Keith Schroeder never anticipated being the confessor of a serial rapist, but he’s gripped by the Cause: if he can convince the legal system that they may have the wrong man, Donte will live and possibly even be exonerated. While Donte’s lawyer Robbie Flak files every last-minute appeal he can, Schroeder and Boyette race against the clock, violate Boyette’s parole for another crime, and rush to the backwoods of Missouri where Boyette claims to have buried the body. The odds are long that they will concede: the prosecuting attorneys, judge, and governors are all hard men proud to see Donte on his way to Death Row: to them,  his death will be a triumph, a sign to all that Texas’ lawmen are doing their job to protect good white people from the black menace.

Black menace –? Oh, yes.
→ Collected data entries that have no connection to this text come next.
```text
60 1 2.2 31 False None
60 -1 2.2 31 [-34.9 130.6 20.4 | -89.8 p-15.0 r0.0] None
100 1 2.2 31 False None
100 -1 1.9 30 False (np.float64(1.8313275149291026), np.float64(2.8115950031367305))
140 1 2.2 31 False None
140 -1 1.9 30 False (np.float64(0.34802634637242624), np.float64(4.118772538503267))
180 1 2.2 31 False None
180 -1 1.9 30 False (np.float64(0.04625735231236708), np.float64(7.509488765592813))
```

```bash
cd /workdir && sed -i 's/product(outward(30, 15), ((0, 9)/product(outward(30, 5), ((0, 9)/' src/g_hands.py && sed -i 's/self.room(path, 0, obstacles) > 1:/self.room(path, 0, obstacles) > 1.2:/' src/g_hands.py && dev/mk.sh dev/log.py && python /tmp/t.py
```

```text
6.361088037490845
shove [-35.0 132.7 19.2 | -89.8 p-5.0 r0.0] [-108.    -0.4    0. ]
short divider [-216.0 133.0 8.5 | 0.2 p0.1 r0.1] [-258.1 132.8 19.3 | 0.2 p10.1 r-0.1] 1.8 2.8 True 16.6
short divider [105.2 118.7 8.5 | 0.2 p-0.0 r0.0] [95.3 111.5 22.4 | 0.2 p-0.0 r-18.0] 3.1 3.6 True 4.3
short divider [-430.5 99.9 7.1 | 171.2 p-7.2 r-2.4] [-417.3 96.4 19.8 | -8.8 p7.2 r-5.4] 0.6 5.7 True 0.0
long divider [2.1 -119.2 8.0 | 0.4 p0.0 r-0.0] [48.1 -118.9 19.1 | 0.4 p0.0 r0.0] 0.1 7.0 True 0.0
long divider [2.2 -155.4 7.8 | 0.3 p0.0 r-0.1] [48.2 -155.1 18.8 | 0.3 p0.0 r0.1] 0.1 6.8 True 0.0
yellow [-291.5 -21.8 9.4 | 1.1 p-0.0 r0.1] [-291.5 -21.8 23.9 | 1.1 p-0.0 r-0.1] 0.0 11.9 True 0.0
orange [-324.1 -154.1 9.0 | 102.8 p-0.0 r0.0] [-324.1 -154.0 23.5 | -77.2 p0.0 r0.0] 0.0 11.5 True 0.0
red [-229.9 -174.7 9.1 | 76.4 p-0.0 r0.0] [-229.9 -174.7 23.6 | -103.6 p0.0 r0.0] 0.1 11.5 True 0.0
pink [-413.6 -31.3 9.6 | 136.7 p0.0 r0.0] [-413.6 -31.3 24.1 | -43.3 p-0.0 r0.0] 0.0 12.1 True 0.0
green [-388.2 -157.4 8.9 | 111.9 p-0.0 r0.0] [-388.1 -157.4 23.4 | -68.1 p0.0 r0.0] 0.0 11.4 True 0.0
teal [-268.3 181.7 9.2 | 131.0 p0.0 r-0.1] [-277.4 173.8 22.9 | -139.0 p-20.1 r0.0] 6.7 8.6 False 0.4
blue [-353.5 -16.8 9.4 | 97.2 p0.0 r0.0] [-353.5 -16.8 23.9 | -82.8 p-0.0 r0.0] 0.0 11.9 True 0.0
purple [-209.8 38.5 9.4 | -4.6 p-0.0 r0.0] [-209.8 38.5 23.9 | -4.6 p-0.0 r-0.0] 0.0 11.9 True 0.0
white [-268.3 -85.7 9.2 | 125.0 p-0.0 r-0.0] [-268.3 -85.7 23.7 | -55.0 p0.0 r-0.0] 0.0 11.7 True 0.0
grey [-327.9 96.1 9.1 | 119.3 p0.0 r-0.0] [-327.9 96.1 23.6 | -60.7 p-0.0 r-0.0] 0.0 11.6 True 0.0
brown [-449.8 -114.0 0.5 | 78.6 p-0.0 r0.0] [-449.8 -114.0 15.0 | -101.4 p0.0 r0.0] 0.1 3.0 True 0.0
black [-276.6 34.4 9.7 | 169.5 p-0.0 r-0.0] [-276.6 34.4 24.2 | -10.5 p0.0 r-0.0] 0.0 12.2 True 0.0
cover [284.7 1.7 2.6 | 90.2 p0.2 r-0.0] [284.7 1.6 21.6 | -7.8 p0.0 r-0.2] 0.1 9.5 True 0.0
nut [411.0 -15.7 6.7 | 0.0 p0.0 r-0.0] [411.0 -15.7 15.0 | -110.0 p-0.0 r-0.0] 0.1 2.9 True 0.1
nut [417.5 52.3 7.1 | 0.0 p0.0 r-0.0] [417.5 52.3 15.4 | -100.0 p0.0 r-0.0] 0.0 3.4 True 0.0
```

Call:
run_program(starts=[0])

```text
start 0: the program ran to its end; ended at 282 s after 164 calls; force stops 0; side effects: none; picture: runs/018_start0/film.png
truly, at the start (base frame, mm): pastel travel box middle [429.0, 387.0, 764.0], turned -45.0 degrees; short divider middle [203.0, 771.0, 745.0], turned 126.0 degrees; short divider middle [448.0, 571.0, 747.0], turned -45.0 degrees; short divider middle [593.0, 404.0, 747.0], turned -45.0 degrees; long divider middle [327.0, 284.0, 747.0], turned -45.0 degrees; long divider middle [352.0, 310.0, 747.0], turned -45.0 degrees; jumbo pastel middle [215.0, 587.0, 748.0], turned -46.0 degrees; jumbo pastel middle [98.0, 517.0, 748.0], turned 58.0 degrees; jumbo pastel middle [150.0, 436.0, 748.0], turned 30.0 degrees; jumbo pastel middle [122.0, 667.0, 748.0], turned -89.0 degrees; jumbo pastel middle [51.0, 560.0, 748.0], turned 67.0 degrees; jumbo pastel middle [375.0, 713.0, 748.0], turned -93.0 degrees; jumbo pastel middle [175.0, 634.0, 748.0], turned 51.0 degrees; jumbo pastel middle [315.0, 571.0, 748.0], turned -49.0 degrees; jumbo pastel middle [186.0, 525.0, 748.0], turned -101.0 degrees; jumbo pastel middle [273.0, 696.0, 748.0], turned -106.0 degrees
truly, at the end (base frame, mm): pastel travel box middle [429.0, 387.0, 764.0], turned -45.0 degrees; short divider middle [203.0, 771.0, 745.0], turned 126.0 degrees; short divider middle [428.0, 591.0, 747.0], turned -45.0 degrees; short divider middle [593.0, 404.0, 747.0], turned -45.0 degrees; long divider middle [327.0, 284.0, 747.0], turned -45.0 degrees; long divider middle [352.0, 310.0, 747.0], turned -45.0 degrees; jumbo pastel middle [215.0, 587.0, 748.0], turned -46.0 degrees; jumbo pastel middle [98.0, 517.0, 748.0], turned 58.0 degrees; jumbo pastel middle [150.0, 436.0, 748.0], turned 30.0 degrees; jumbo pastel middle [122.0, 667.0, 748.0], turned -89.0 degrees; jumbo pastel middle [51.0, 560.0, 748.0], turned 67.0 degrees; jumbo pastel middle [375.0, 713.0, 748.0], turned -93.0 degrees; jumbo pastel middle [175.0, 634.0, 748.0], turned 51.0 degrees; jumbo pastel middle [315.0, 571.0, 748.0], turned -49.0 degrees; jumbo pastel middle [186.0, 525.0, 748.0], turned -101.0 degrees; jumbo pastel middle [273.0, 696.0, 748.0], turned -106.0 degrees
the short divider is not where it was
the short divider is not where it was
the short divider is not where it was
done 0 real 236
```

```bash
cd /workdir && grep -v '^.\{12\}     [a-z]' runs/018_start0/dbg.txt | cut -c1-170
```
Donte is black. His jurors were all white, and his sloppy conviction and impending execution have Slone teetering on the precipe of a race riot. There’s no lack of dramatic tension in The Confession once the race to Missouri against a ticking clock starts in earnest.  I for one received the book on Christmas morning and began reading it later that evening after a day of family festivities. I continued reading well into the night, , but I could not put it down.  The book was racing towards its conclusion, or so I thought, and I was carried towards dawn by the fast pace. Every time I thought the tension was nearing a breaking point, Grisham threw another spanner in the works. He hasn’t had this spellbinding effect on me in years.  The conclusion is a mixed bag, not unusual for Grisham:  while he rarely writes stories of the ‘bad guys’ winning, he’s not particularly keen on writing stories of the ‘good guys’ winning, either –at best, the victories are Pyrrhic.  Like most of Grisham’s novels, this is not idle entertainment; he uses his characters’ plight to address a point. The Appeal criticized judicial politics, for instance, a tack also taken up here along with revisiting The Chamber’s theme of the effectiveness and morality of the death penalty.  More directly, The Confession attacks the prosecution’s eagerness to convict and kill:  human lives should not be weighed in the balance by politicians eager to perform for emotional audiences.

The Confession is an emotionally turbulent thriller of human conscience set against malevolent institutions that recommends itself far more than other releases in recent years like The Associate.